Si parla molto di cannabis light in Italia ultimamente. La cosa non deve sorprendere dato che, come vedremo nelle prossime righe, si parla di un business di grande successo (e con un mercato potenziale cinque volte superiore rispetto a quello attualmente intercettato).
Non sempre, però, quando si argomenta di questo tema lo si fa con le giuste informazioni in merito al quadro legislativo. Nelle prossime righe, abbiamo non a caso riassunto alcune delle specifiche più importanti in merito.
Cannabis light legale: la Legge 242/2016
Quando si discute di cannabis light in Italia, il principale riferimento normativo è il Decreto Legge 242/2016, entrato in vigore nel gennaio dell’anno successivo. Questo testo normativo ha rivoluzionato il modo di approcciarsi alla cannabis light, introducendo delle novità significative relative in particolare alla coltivazione industriale.
Entrando nel vivo del testo, facciamo presente che i produttori hanno la possibilità di coltivare solamente le varietà certificate. In questa globalità troviamo, tra le tante opzioni, quella della cannabis sativa.
La legge in questione è nota soprattutto per le indicazioni relative al contenuto di THC, delle quali parleremo più tardi. Parlare di questo testo normativo, però, significa andare ben oltre.
Non dimentichiamo infatti che la Legge 242/2016 fornisce riferimenti anche rispetto ai prodotti che si possono ricavare dalla cannabis light. Tra questi è possibile citare gli alimenti, ma anche i cosmetici. In entrambi i casi, è necessario fare riferimento al disciplinare di produzione dei rispettivi settori.
Altri aspetti
Quando si parla del quadro normativo attualmente vigente per la cannabis light in Italia, è doveroso soffermarsi anche su altri obblighi del coltivatore. Tra questi, rientra il fatto di conservare per almeno 12 mesi i cartellini identificativi dei semi acquistati. Per quanto riguarda i semi, facciamo presente che possono essere prodotti solo da specifiche aziende.
Come sopra specificato, la caratteristica principale della cannabis light riguarda il basso contenuto di THC. Per legge, il principio attivo psicoattivo per eccellenza non deve superare lo 0,2. Dal momento che per i produttori non è facile mantenere questa soglia, ne è stata stabilita una di tolleranza pari allo 0,6%.
Negli anni successivi al 2017, il legislatore è più volte intervenuto in merito alla disciplina della cannabis light.
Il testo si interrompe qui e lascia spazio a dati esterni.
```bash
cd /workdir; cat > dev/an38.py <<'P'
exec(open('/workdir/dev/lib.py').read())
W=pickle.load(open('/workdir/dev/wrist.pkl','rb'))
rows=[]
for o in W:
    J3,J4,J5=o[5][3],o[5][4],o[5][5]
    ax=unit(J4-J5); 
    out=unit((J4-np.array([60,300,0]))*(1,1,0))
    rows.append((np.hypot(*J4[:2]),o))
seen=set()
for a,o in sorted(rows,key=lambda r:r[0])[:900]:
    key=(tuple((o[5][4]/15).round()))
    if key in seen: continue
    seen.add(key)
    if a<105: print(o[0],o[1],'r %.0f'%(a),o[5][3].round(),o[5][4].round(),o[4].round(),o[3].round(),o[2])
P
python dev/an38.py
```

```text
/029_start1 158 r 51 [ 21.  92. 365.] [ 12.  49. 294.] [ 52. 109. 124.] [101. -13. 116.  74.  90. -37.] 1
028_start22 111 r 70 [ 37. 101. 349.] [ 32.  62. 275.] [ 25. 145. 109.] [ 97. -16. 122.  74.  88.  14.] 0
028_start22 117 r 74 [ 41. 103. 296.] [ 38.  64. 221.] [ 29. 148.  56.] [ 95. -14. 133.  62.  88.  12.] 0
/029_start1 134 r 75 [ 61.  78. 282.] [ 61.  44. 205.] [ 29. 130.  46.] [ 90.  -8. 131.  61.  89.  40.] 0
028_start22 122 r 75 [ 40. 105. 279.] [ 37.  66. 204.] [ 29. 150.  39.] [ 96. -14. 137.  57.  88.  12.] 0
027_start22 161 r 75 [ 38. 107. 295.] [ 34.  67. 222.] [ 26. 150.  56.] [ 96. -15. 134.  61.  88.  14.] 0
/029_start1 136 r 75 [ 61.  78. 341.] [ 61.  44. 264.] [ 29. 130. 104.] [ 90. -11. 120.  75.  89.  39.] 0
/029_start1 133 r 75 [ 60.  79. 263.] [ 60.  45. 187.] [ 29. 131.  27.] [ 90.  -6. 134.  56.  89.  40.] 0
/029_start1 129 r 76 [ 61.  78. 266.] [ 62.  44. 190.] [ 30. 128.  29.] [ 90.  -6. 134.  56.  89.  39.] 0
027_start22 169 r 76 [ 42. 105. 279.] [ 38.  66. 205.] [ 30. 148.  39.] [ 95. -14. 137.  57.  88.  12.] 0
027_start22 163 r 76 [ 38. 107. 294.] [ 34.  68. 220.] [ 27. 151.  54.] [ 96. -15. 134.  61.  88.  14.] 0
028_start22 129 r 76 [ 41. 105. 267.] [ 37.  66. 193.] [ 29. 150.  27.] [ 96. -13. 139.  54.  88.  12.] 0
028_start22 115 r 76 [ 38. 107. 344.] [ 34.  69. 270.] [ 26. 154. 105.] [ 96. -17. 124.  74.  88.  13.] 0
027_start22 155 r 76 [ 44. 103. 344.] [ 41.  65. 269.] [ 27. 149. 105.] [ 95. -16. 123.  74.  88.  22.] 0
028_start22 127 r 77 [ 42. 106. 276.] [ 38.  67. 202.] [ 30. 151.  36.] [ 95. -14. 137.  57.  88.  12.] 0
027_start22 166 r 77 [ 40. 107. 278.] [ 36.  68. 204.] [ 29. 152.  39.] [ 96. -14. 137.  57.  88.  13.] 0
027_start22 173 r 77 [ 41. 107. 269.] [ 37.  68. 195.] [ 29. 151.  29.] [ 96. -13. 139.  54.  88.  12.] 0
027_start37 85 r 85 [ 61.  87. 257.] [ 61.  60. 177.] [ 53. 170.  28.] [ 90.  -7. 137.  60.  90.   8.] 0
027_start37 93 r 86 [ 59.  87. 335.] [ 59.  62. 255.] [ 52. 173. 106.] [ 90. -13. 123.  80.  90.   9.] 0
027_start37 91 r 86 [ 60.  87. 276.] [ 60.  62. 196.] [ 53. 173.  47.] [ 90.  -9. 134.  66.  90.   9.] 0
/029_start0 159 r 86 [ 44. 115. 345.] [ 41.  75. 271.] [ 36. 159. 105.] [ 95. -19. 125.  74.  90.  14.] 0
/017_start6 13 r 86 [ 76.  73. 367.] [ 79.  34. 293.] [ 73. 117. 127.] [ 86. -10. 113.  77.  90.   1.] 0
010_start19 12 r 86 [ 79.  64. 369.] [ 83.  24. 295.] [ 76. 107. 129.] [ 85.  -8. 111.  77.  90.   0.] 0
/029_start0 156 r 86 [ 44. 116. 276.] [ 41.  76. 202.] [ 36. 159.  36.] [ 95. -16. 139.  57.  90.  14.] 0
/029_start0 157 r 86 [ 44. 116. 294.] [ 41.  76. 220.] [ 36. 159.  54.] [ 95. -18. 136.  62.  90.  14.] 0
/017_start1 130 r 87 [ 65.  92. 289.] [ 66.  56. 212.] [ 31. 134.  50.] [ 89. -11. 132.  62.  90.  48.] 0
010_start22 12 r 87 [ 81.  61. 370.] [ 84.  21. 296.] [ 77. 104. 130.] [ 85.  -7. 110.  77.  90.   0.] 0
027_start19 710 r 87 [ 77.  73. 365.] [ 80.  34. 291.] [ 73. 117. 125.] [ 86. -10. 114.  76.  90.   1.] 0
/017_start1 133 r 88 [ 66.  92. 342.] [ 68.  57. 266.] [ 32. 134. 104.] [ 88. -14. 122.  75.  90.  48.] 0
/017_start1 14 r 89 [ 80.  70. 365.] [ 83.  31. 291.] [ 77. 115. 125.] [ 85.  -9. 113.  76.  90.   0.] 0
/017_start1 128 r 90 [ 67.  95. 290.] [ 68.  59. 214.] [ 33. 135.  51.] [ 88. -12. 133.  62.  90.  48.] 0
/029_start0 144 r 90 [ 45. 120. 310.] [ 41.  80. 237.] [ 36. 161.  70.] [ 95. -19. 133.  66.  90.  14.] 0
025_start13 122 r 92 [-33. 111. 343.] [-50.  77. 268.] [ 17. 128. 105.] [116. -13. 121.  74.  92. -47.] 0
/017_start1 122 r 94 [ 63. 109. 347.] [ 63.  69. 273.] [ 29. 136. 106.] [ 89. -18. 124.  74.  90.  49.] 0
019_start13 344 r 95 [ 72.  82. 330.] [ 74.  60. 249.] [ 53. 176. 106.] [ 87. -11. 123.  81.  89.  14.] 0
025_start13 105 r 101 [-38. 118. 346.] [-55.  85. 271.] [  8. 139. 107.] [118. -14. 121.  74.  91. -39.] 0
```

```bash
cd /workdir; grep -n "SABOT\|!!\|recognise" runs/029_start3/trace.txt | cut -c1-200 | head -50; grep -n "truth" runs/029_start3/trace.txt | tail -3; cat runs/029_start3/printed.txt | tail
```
Tra gli interventi in questione è possibile citare la circolare del MIPAAF del 2018, che ha ribadito i contenuti della Legge 242/2016.
Degna di nota è anche la circolare del Ministero dell’Interno risalenti all’estate del 2019. In questo testo, si invitano le forze dell’ordine a intensificare i controlli sui growshop.
Nei mesi più recenti, ha destato non poco scalpore il decreto emesso a inizio ottobre 2020 da parte del Ministro della Salute Roberto Speranza. Il testo in questione includeva il CBD o cannabidiolo, principio attivo privo di effetti psicoattivi, tra le sostanze stupefacenti.
Il suddetto decreto, che è stato accolto dagli operatori del settore come una potenziale mannaia sul loro business, è stato revocato. Quando lo si nomina, è bene fare presente che è arrivato a poca distanza di tempo da un’autodichiarazione inviata dall’Agenzia delle Dogane ai singoli titolari di tabaccherie, che venivano invitati a dichiarare di non trattare prodotti a base di cannabis.
Come già detto, il decreto che avrebbe secondo molti dato il colpo di grazia a un settore con un giro d’affari da 150 milioni all’anno e con 10mila occupati, è stato cancellato.
Il titolare del dicastero ha invitato l’Istituto Superiore di Sanità e il Consiglio Superiore di Sanità a esprimersi sull’argomento, rivalutando complessivamente le tabelle stupefacenti e, nello specifico, specificando se gli effetti del cannabidiolo sono soggetti a mutamenti a seconda delle dosi che il singolo utente assume.